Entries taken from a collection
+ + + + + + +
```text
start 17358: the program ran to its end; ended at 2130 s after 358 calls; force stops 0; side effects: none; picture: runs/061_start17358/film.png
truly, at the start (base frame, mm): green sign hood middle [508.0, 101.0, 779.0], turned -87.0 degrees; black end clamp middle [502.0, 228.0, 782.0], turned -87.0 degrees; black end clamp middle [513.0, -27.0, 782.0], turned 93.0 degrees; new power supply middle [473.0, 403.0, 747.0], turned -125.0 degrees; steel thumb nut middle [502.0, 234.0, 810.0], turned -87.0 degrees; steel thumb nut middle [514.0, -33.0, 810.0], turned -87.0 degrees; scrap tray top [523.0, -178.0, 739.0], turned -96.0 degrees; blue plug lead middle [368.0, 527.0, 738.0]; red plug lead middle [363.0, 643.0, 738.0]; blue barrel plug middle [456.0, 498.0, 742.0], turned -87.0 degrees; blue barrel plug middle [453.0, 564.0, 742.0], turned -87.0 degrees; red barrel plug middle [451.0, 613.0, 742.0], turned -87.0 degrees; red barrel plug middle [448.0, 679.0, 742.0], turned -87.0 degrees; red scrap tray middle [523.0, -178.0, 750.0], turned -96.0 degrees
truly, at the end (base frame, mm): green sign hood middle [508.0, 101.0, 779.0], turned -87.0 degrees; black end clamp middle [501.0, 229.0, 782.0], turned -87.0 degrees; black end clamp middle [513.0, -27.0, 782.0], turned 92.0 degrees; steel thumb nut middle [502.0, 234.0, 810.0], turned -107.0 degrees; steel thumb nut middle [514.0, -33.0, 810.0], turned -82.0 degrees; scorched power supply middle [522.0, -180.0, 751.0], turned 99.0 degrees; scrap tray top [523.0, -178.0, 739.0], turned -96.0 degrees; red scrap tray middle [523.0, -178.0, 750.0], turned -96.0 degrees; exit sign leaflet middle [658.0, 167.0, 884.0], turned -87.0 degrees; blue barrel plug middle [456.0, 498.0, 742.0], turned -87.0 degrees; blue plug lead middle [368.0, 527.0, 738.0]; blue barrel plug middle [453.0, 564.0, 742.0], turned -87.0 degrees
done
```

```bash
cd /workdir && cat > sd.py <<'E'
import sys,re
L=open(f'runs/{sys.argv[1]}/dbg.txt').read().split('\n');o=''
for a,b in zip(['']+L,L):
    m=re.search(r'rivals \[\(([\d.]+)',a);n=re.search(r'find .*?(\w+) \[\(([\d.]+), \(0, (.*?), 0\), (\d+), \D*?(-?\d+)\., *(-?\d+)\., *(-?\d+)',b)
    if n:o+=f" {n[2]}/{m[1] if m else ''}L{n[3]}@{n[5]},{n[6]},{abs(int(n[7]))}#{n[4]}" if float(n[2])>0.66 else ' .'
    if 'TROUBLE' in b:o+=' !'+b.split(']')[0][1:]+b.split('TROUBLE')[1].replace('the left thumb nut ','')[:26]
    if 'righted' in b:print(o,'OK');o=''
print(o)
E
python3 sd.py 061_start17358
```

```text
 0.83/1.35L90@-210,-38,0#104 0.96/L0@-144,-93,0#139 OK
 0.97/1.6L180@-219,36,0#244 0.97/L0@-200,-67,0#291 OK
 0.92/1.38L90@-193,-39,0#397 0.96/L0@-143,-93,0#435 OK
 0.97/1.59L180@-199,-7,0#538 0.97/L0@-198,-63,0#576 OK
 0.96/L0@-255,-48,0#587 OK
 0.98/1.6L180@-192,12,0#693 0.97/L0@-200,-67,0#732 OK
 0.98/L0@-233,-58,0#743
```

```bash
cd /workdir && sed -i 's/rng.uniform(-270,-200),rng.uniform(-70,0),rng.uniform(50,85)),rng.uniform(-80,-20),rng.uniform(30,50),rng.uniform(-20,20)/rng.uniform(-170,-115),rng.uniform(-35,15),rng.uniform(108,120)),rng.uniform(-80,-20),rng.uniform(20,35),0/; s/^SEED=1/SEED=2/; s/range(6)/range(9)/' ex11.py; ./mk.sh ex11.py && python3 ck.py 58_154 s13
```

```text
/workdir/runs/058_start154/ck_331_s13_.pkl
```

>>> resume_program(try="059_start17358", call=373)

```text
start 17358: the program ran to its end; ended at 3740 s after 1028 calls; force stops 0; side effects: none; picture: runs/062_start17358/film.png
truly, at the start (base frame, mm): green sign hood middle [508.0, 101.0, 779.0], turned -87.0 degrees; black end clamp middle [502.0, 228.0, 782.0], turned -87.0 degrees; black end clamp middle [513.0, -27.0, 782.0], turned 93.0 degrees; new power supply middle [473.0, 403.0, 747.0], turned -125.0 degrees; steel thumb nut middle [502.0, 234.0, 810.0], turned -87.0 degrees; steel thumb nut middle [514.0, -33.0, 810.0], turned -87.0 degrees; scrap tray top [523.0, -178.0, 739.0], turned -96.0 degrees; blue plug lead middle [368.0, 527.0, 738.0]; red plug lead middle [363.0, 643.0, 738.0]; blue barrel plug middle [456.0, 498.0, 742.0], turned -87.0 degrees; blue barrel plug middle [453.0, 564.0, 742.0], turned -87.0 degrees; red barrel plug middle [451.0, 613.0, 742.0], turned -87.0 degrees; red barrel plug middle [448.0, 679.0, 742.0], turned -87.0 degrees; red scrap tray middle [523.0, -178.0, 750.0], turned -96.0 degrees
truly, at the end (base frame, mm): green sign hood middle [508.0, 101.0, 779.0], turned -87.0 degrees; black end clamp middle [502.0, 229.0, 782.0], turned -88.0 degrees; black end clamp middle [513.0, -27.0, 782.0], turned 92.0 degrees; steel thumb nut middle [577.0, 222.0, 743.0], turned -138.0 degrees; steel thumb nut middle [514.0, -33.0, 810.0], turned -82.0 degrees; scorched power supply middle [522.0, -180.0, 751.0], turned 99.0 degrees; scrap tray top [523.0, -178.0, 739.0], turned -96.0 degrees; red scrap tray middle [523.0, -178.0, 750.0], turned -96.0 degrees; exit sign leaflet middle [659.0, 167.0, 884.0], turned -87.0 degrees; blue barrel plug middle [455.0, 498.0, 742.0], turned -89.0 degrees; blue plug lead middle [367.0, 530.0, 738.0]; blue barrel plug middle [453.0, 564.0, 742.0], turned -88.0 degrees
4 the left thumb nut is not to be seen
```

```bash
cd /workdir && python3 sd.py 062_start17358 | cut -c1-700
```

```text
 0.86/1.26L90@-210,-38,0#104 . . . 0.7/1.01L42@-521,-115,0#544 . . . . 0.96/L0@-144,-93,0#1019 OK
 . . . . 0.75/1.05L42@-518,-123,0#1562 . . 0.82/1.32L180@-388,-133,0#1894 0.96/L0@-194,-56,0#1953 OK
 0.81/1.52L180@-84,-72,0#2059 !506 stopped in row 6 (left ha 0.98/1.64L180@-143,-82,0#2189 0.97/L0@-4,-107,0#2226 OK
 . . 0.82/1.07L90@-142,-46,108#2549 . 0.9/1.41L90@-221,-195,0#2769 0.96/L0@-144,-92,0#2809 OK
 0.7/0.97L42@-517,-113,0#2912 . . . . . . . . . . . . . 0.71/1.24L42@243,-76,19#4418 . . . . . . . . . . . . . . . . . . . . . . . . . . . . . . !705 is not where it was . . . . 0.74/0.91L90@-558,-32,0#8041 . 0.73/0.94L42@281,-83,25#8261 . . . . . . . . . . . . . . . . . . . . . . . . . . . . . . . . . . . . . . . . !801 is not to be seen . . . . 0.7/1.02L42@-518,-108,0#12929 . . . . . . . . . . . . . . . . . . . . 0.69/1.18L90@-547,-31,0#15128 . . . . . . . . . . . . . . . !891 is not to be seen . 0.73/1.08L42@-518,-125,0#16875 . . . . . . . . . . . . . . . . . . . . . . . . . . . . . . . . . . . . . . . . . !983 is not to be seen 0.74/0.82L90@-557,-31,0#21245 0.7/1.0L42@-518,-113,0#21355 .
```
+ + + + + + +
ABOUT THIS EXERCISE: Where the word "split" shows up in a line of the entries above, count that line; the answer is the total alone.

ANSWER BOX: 2